Perhaps the best example of this is Kirk Ferentz at Iowa, who's seen his fortunes yo-yo over the past three years. In 2008, Iowa had an excellent team that finished 9-4, but went just 2-4 in close games and couldn't catch a break (their 4 losses were by a combined 12 points). Then in 2009, Iowa went 4-2 in close on their way to an Orange Bowl win (and could have been even better had Ricky Stanzi not fallen victim to the Woottenpocalypse), but reverted back to their un-clutch ways in 2010, going just 2-5 in close games (and it would have been 1-6 had Indiana not dropped a potential go-ahead touchdown pass in the end zone in the final minute).

So did Ferentz suddenly learn how to manage a game in 2009 then forget all his knowledge in 2010? Did Jim Tressel's deal with the devil run out after 2003? Did Mark Dantonio take a course on game management last off-season? As amusing as it would be, the obvious answer is no, it's mostly luck. The better your team is, the more likely you are to win the close ones, but it's undeniable that there's a huge element of luck. We're dealing with amateur athletes who've never faced anything close to the pressure of Big Ten football; it's no surprise that their performance is unpredictable.

Look, this isn't meant as a knock on Pat Fitzgerald. The next decade of Northwestern football has more potential than any decade in the modern era, and Fitzgerald is a big reason why. His record in his first five years on the job rival the best of any Northwestern coach, and his incredible passion for the program combined with unprecedented (for NU) support from the athletic department should pay dividends in the future. But the bottom line is this; he's been getting very lucky in close games.There's no rational explanation for how he's won so many more close games than he's lost despite a losing overall Big Ten record.

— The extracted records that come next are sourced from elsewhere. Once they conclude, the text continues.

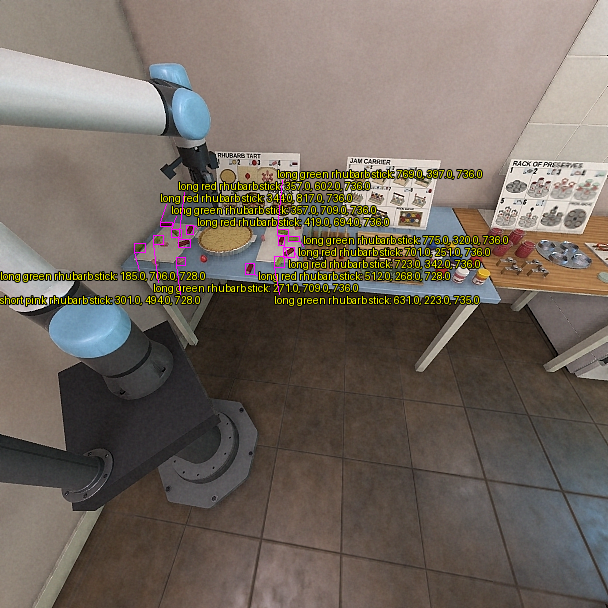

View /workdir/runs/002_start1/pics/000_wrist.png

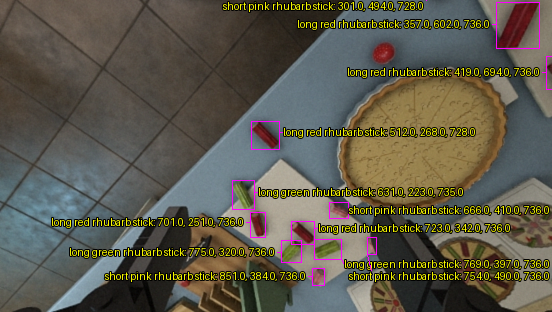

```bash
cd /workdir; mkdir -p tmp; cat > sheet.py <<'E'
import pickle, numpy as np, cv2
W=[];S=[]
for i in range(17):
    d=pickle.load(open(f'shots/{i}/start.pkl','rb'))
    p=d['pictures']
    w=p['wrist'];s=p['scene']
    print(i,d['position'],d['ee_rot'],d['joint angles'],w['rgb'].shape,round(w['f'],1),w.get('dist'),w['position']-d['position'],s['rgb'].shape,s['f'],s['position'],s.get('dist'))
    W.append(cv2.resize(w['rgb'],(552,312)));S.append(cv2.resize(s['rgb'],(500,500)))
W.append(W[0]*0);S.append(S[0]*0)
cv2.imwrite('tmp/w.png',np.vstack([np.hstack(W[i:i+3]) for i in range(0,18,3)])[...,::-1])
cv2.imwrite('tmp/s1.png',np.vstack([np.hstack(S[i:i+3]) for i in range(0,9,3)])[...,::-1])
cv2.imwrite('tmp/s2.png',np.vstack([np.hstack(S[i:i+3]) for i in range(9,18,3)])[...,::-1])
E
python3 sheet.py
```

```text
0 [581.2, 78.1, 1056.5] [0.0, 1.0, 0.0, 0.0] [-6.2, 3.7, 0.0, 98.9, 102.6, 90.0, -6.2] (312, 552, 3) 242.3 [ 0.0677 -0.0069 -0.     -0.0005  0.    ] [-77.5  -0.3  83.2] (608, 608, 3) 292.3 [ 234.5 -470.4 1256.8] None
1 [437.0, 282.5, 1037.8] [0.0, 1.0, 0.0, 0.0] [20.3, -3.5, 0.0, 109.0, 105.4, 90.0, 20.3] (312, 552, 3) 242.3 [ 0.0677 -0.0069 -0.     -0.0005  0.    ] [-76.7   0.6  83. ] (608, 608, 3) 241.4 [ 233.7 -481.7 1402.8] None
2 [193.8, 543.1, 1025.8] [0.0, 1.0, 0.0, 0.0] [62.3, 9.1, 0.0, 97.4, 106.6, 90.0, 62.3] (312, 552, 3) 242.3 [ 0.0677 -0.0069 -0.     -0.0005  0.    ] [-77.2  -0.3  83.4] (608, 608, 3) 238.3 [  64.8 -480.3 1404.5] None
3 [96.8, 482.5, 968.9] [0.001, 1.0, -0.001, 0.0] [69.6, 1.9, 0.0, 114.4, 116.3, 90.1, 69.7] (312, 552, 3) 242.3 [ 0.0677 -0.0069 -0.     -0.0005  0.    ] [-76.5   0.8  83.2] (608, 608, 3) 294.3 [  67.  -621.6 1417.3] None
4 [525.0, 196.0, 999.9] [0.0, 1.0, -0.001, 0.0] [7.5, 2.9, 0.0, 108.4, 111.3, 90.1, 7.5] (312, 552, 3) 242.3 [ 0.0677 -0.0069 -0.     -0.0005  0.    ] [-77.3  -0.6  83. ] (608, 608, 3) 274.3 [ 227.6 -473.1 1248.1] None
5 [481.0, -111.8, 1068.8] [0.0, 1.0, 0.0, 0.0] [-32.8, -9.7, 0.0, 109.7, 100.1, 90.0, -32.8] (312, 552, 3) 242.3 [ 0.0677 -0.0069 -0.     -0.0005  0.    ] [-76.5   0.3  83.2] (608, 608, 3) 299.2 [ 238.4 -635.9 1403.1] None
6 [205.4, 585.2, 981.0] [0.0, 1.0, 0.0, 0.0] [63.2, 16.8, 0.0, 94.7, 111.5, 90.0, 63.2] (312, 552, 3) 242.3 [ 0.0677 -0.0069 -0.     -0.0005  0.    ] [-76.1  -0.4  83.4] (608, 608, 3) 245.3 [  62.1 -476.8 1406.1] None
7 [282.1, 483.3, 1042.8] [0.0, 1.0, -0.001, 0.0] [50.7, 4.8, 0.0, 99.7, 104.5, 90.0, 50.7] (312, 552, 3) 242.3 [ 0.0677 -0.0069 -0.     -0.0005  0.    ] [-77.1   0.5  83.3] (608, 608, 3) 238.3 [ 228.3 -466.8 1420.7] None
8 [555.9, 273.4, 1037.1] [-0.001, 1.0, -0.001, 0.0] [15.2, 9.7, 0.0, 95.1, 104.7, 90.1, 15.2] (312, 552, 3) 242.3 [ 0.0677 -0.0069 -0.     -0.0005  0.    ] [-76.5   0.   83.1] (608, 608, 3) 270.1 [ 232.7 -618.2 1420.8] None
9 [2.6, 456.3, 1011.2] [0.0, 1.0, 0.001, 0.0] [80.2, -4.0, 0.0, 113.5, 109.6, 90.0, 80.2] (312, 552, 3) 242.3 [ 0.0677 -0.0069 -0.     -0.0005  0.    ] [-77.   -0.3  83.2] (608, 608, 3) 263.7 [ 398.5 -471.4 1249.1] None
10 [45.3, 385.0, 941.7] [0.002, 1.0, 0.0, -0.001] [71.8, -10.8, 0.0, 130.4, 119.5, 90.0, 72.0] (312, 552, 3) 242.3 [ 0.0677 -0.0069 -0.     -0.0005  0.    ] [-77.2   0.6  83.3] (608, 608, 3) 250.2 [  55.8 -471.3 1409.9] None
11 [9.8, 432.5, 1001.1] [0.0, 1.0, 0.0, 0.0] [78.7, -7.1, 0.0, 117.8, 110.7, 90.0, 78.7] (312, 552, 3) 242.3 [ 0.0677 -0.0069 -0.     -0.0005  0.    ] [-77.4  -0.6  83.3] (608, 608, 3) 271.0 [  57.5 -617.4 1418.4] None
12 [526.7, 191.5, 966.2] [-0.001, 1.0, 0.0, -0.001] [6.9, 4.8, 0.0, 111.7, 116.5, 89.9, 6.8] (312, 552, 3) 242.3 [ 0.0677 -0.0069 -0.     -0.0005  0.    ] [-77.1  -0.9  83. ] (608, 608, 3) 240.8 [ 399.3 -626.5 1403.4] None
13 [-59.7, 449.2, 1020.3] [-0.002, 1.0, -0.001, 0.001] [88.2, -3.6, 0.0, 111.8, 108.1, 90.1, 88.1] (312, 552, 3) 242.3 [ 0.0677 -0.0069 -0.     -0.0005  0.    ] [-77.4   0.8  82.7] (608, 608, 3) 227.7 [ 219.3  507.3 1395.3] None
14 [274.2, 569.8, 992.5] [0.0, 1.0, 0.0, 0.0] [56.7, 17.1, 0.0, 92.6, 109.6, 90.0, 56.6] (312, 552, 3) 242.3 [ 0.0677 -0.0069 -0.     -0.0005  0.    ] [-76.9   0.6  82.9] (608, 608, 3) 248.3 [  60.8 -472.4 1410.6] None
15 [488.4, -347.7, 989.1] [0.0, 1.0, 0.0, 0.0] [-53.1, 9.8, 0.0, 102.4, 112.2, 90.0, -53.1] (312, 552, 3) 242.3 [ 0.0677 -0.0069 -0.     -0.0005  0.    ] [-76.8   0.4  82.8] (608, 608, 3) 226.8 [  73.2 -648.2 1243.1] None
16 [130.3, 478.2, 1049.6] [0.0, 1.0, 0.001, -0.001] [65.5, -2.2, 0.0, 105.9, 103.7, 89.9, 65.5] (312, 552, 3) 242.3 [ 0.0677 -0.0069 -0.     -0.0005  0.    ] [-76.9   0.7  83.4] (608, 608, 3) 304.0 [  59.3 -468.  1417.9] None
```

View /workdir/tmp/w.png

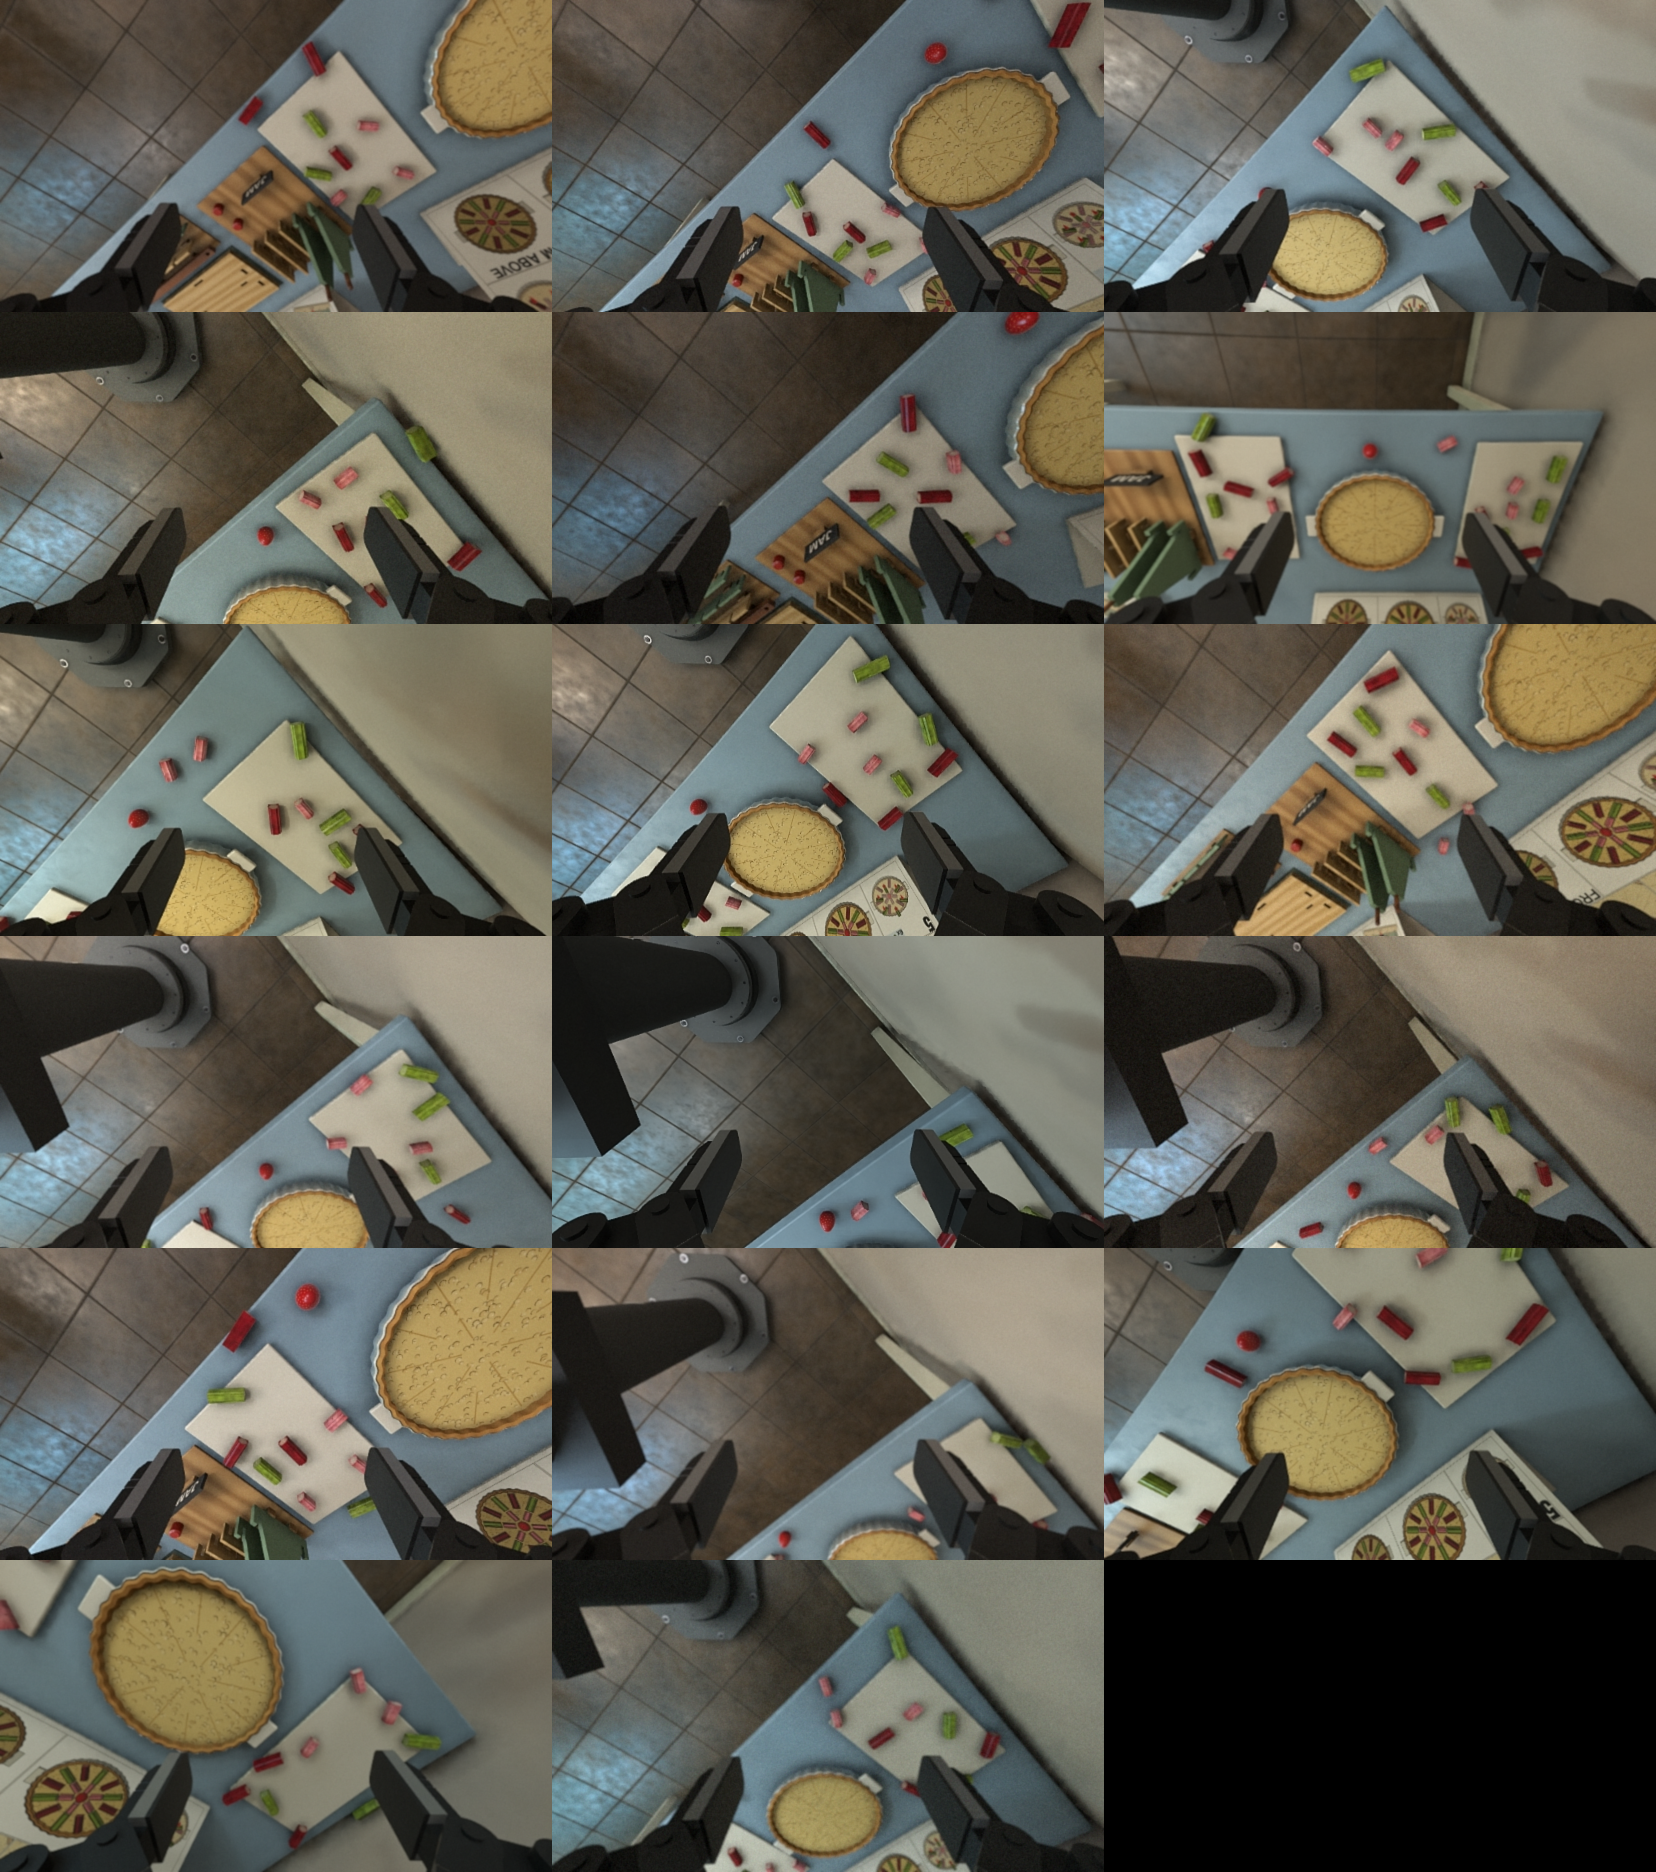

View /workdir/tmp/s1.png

As a cautionary tale, think back to the beginning of Randy Walker's coaching career. After a lackluster first year in 1999, Northwestern used the new-fangled spread offense to take the Big Ten by storm in 2000, finishing 8-3 (6-2) and sharing the conference title. Even after a humiliating blowout at the hands of Nebraska in the Alamo Bowl, optimism was incredibly high for 2001, as NU returned almost their entire roster, led by All-American running back Damien Anderson.

All Northwestern fans know how this story ends; Anderson was limited by injuries, the defense collapsed, and the 'Cats would finish the year just 4-7 (2-6). It was incredibly disappointing, yet it shouldn't have come as much of a surprise.

It pains me to say this, because the 2000 team was incredibly fun to watch and challenges the 1995 team for my favorite NU team ever, but that team was arguably the worst Big Ten championship team of all time. Their 4 losses were by 10, 13, 27 and 42 points, and three of their six conference wins were near miracles: Tim Long's 46 yard field goal into a strong wind to force overtime at Wisconsin, Zak Kustok's Hail Mary to beat Minnesota, and the Anthony Thomas fumble against Michigan that truly made me think a higher power had intervened in Northwestern's favor (had Thomas tripped and fell at the spot he fumbled, the game was over). With even average luck, that team was in danger of finishing with a losing record.

The 2001 team started off 4-1 despite the tragic death of starting safety Rashidi Wheeler in a pre-season workout, but NU would lose their last 6 games, four of which were decided by 6 points or less. The injuries piled up, and despite generally brilliant play from quarterback Zak Kustok, luck just wasn't on Northwestern's side like it had been the year before. In reality, both the 2000 and 2001 teams should have gone about 6-5, it's just that everything went right in 2000 while everything went wrong in 2001. For a program like Northwestern that's not overwhelming Big Ten foes with superior depth and talent, the margin between a conference co-championship and the conference basement is razor thin.

Inevitably, one of Pat Fitzgerald's teams will have a season like 2001. It might be this year, or it might not happen for a few years, but the man can't keep defying the law of averages forever. Hopefully, by the time the bad luck strikes, Fitz will have built up the program to the point where NU can still make it to a bowl game despite nothing going their way. Until then, let's hope he holds onto his luckbox.